Investing in a health savings account (HSA) is a tax-advantaged way to save for future medical expenses. Money in a HSA grows tax-free, and can be withdrawn tax-free for qualified medical expenses.
Health saving accounts allow you to invest in stocks, bonds, and mutual funds, as well as to make current bill payments. The funds in the HSA can be used to pay for qualified medical expenses, including co-payments, deductibles, and treatment of chronic illness.
The funds in an HSA can also be used to pay for other qualified medical expenses, such as a spouse’s qualified medical expenses. You cannot use a health savings account to pay for non-qualified medical expenses, such as cosmetic surgery.
In order to take a medical deduction, you must itemize your deductions. You must also be able to prove that the expense is not reimbursed or included in your other itemized deductions.

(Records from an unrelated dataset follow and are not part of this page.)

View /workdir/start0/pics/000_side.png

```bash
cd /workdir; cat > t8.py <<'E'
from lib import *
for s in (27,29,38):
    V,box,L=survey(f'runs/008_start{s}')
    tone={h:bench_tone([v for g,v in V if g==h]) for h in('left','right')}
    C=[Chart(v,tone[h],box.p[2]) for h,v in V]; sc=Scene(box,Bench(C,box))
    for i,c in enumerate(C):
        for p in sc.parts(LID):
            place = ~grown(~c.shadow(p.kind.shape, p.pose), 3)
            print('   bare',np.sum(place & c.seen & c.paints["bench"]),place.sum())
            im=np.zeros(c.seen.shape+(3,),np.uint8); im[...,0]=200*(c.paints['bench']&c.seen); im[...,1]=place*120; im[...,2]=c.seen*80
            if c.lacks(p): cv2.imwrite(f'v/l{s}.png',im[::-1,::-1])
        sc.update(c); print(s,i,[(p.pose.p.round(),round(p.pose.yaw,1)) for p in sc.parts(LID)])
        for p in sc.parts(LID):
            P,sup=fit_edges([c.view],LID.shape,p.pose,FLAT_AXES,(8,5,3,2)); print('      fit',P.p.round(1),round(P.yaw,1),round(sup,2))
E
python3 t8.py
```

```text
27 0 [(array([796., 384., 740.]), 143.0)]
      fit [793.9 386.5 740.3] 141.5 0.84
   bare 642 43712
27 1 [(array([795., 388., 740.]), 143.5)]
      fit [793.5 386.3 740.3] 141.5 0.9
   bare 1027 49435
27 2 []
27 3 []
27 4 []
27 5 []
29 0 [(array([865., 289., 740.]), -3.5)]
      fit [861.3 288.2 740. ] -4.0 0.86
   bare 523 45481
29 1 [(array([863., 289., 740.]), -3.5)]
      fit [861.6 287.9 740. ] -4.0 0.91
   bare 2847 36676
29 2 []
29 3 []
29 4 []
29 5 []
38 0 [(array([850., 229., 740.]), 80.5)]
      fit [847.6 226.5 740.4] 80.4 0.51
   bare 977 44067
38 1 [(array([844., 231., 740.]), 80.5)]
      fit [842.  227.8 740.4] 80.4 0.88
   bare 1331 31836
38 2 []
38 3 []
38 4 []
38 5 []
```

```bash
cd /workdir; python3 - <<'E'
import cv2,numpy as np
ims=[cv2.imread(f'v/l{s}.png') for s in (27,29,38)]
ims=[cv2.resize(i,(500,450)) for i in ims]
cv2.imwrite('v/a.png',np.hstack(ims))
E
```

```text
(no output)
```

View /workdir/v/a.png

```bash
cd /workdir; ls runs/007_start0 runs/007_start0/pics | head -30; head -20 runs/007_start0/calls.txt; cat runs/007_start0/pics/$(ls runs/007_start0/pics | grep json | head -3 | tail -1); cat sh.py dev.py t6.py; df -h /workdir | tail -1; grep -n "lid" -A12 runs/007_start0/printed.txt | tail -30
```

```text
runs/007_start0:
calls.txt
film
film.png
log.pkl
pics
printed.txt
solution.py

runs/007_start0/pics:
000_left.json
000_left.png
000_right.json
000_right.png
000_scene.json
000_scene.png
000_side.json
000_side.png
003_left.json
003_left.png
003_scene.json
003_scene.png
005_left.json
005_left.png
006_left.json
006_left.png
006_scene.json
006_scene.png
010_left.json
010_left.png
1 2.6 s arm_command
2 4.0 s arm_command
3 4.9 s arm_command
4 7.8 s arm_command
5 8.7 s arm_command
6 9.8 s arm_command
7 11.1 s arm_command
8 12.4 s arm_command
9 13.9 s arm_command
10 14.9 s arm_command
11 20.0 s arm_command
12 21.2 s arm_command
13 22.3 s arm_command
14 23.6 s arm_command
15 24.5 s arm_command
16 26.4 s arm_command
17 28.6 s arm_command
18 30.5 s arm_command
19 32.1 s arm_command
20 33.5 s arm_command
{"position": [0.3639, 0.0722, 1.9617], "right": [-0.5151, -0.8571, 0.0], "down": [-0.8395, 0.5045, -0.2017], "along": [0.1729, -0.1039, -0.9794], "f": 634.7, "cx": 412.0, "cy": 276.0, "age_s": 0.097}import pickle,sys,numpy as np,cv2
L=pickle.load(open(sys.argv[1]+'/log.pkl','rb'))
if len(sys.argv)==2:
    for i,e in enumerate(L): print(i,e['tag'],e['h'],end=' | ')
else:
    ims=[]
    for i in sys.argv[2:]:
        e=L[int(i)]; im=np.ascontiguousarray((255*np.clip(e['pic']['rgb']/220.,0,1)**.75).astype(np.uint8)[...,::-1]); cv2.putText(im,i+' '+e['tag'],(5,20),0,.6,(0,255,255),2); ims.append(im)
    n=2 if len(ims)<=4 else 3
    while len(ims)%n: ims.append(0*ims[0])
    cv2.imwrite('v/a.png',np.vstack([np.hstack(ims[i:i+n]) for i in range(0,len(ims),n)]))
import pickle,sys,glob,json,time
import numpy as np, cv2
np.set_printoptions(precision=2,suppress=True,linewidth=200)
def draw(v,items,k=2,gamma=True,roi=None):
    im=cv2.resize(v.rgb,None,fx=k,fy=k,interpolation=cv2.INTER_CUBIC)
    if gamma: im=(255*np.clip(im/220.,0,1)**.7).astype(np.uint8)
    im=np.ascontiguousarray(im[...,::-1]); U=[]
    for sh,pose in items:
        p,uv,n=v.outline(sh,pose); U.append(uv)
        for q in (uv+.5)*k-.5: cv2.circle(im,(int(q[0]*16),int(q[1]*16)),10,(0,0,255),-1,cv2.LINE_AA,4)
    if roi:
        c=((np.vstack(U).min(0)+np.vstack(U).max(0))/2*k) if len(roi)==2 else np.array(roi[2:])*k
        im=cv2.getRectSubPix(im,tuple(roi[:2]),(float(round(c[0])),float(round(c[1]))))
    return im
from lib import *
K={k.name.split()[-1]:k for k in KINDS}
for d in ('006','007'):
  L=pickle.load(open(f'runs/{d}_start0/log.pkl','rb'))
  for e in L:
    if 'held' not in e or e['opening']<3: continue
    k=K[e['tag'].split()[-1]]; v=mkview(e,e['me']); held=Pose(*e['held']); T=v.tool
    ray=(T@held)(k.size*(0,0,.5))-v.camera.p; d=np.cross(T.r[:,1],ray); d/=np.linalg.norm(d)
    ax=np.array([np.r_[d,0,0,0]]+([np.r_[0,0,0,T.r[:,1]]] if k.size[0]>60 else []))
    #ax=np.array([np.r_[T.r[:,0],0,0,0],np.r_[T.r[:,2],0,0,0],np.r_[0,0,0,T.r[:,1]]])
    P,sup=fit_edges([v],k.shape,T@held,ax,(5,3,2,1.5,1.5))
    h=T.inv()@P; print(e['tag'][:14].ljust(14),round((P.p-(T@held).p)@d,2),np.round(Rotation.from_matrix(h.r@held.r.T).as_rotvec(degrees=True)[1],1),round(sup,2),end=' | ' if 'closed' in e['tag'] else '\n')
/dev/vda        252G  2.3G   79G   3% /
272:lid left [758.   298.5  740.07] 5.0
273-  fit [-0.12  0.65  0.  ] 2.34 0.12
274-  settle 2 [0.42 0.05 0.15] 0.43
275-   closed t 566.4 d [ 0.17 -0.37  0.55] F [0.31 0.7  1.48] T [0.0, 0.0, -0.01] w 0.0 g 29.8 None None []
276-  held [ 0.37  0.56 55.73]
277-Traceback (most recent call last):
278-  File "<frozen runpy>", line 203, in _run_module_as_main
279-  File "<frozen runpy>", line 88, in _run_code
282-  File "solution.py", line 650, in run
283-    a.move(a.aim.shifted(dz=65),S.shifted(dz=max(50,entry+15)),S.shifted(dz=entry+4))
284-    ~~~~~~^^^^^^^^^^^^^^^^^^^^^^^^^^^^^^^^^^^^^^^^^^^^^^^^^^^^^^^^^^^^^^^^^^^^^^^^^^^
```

The IRS publishes a list of eligible medical expenses. Some of the items on the list include co-insurance, insurance premiums, and transportation to health care.
Despite the fact that there are a lot of deductible expenses on the list, the IRS does not guarantee that you will be able to deduct each and every expense. If you have substantial medical expenses, however, you may be able to take a tax deduction. You can only claim a tax deduction for medical expenses that exceed a certain percentage of your adjusted gross income. For example, if your income is $100,000, you will be able to claim only $7,500 in deductions.
Other medical expenses that are not eligible for a tax deduction include cosmetic surgery, nicotine patches, toiletries, dental work, and non-prescription medications. For more information, visit the IRS website.
If you are a self-employed individual, you can qualify for a tax deduction for your medical expenses. The amount of your deduction will depend on your income and the number of itemized deductions you are claiming.
In addition, you can save on your medical expenses by making contributions to a health savings account (HSA). These contributions are tax-deductible. You can use the funds in the HSA to pay for qualified medical expenses, including deductibles, treatment of chronic illness, and medical conferences.